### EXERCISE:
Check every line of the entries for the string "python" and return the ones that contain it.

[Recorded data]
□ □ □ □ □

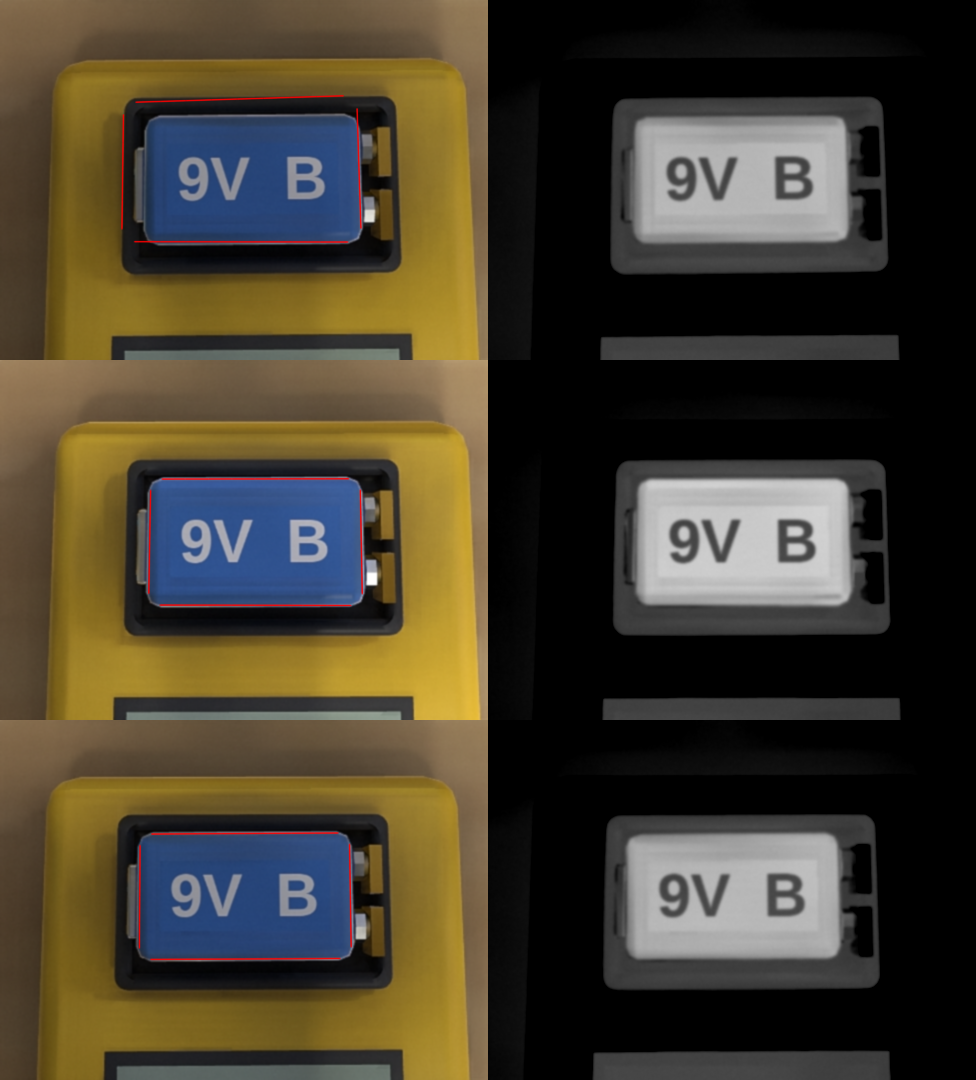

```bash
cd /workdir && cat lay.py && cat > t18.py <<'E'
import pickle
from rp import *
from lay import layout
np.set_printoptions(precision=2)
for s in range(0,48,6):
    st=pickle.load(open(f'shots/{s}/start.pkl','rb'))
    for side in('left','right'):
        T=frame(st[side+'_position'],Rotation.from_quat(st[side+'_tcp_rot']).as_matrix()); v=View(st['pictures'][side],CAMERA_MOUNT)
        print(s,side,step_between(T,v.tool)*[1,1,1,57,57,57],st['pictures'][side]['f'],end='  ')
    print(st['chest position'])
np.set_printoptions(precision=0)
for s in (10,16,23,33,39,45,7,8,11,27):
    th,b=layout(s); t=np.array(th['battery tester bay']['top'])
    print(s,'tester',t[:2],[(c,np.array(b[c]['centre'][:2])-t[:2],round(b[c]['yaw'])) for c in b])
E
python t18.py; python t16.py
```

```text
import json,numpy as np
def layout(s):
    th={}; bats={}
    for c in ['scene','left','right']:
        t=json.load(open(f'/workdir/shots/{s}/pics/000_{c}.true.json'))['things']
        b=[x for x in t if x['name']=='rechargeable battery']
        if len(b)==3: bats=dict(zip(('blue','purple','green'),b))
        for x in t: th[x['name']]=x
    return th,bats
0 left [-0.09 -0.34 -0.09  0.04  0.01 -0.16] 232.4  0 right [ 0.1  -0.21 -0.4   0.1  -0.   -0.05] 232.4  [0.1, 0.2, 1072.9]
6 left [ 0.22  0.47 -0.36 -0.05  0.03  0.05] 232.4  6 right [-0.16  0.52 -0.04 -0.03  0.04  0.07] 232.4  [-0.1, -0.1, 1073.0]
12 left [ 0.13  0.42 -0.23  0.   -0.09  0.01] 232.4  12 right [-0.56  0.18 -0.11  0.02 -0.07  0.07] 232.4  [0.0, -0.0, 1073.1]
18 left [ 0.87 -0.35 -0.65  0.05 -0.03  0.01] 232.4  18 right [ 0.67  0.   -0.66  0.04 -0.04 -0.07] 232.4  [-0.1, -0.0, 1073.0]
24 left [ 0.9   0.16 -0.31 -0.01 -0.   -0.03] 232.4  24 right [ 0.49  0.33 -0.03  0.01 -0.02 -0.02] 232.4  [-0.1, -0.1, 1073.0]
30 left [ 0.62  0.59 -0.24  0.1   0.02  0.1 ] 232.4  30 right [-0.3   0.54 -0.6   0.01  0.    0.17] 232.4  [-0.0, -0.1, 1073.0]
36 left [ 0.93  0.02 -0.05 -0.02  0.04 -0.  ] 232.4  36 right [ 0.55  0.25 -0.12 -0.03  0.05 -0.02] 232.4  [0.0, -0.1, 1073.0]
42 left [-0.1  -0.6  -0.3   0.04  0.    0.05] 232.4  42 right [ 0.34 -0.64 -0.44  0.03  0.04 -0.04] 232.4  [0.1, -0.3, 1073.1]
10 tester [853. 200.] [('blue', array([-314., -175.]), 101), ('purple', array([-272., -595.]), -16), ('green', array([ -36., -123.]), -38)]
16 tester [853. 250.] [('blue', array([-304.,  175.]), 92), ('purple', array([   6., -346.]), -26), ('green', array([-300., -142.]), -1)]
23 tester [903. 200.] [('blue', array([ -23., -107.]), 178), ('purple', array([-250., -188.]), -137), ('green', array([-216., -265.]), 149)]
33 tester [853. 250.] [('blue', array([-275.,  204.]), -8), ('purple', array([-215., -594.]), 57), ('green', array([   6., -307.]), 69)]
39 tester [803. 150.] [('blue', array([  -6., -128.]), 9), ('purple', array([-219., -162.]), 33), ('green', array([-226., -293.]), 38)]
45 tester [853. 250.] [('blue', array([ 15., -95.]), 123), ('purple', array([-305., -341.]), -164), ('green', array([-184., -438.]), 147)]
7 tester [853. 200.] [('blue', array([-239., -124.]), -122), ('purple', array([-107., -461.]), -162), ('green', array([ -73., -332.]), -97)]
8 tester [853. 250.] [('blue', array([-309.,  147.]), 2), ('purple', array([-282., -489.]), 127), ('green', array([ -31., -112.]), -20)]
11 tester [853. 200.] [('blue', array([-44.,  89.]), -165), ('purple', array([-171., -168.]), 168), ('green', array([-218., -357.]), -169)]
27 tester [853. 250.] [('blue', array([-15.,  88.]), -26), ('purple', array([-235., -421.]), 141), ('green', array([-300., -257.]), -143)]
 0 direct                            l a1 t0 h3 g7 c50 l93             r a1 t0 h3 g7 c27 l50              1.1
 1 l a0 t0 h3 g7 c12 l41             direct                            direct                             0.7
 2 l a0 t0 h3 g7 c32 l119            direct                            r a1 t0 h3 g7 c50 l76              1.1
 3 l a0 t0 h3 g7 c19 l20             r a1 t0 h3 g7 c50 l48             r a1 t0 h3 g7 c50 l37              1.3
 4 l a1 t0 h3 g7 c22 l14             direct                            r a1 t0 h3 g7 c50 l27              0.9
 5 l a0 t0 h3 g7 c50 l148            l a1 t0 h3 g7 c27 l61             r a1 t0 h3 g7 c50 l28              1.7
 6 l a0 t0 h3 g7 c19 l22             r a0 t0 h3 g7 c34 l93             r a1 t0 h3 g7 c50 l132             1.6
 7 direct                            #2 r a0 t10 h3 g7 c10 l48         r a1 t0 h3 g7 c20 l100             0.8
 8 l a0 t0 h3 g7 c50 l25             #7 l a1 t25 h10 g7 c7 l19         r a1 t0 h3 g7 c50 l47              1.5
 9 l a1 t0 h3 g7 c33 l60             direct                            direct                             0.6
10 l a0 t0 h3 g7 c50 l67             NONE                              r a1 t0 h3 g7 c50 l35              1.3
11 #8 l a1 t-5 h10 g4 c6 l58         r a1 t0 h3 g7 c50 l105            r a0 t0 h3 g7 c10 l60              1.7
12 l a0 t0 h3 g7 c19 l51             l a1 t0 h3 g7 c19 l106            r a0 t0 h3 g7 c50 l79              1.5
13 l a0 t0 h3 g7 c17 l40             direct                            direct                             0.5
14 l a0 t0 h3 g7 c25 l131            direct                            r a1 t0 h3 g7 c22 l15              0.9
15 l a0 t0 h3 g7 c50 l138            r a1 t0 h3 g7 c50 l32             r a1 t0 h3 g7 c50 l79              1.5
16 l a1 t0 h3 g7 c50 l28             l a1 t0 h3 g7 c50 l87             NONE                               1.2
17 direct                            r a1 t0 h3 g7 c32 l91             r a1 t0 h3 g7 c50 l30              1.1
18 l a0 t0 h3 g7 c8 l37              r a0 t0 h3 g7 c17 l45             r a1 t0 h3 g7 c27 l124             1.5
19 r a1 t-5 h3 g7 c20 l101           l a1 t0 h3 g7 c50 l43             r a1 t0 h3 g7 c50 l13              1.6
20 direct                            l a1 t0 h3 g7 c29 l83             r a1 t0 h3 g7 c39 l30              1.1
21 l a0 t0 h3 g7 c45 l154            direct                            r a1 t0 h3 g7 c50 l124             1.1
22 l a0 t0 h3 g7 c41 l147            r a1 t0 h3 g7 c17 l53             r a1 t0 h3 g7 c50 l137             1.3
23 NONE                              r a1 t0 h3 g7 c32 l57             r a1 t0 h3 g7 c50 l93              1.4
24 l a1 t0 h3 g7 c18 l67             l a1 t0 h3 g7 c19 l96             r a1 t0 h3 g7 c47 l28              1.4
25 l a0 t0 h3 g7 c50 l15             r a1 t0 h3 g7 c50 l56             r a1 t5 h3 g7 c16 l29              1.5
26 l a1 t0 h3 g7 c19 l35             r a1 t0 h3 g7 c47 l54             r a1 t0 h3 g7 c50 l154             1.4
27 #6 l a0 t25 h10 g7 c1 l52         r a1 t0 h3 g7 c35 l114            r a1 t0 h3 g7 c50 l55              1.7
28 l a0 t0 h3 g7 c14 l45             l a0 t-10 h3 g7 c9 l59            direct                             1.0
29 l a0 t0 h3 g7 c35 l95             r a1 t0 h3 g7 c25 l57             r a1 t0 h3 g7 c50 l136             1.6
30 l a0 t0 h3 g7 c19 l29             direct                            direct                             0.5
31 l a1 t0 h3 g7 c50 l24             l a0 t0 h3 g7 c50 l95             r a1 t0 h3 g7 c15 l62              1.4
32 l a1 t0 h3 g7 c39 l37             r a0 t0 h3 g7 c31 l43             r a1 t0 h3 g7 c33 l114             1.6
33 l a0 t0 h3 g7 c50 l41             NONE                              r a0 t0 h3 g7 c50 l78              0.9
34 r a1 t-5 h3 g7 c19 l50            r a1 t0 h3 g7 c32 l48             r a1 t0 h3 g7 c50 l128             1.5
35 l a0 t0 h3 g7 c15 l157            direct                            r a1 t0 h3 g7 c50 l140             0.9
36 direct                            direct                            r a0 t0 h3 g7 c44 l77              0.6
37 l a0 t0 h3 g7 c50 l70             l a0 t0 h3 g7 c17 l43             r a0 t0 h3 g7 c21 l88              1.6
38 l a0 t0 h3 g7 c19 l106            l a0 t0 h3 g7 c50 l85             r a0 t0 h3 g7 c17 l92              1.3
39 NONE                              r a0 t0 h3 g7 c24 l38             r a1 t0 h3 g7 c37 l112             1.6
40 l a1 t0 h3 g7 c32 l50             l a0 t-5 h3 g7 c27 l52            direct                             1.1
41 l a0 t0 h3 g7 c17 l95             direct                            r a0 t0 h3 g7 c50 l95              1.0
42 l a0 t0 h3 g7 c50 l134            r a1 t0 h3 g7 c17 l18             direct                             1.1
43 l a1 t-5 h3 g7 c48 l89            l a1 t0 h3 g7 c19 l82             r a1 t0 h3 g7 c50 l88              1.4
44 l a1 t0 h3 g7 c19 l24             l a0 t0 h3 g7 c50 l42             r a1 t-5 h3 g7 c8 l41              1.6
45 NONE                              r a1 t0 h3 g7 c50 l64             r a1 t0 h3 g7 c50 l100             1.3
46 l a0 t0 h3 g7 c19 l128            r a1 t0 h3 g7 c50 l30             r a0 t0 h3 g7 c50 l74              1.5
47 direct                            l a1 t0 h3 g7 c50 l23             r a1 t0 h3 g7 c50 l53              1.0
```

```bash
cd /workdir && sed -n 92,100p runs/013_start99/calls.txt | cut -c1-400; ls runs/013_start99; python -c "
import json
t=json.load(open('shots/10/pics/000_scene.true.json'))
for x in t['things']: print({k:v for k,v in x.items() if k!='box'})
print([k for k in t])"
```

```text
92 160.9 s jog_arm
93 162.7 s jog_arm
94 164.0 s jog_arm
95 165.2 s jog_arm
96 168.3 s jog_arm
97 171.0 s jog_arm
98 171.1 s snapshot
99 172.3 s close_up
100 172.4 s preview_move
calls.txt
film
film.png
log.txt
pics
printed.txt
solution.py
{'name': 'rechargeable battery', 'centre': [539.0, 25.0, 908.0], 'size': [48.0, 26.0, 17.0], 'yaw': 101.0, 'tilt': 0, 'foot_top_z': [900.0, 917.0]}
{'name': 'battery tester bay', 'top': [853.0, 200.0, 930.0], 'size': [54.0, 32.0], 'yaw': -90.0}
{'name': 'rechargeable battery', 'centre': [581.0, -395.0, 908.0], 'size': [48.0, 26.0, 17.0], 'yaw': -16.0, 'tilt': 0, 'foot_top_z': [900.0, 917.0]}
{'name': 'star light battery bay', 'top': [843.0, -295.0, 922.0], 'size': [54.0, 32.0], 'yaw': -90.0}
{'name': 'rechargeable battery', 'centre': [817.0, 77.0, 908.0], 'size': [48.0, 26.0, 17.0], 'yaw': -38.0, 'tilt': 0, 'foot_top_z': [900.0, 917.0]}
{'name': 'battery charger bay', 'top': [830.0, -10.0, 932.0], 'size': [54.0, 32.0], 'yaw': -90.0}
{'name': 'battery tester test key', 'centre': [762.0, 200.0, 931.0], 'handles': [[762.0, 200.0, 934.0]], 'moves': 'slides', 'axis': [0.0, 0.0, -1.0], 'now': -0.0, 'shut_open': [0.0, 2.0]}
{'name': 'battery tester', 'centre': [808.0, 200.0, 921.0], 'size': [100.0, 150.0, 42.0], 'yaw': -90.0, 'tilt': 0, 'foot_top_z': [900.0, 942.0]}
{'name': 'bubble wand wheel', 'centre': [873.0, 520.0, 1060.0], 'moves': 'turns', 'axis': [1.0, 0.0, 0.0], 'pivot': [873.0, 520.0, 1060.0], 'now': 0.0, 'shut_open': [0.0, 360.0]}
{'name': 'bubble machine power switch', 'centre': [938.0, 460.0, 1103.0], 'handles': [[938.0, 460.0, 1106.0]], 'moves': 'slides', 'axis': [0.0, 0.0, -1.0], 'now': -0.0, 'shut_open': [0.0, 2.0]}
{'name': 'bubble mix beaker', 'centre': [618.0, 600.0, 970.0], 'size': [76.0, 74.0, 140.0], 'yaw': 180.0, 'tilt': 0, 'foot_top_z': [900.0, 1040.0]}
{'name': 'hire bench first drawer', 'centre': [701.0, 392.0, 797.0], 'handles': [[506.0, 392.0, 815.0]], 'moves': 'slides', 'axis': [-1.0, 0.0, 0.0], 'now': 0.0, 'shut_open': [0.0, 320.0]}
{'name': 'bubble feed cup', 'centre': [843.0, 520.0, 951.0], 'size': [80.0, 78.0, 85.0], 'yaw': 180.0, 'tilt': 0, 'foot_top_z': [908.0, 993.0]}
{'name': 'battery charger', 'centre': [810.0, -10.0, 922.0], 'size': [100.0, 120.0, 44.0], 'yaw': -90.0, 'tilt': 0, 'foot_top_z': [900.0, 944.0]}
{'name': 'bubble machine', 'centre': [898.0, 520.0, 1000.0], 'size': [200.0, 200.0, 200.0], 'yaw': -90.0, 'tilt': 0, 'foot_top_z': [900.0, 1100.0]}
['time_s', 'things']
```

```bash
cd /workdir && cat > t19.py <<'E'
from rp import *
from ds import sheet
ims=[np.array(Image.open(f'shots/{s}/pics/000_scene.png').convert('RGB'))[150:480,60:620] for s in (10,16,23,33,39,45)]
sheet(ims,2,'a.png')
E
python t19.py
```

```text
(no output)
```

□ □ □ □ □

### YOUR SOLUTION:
python t18.py; python t16.py
cd /workdir && sed -n 92,100p runs/013_start99/calls.txt | cut -c1-400; ls runs/013_start99; python -c "
python t19.py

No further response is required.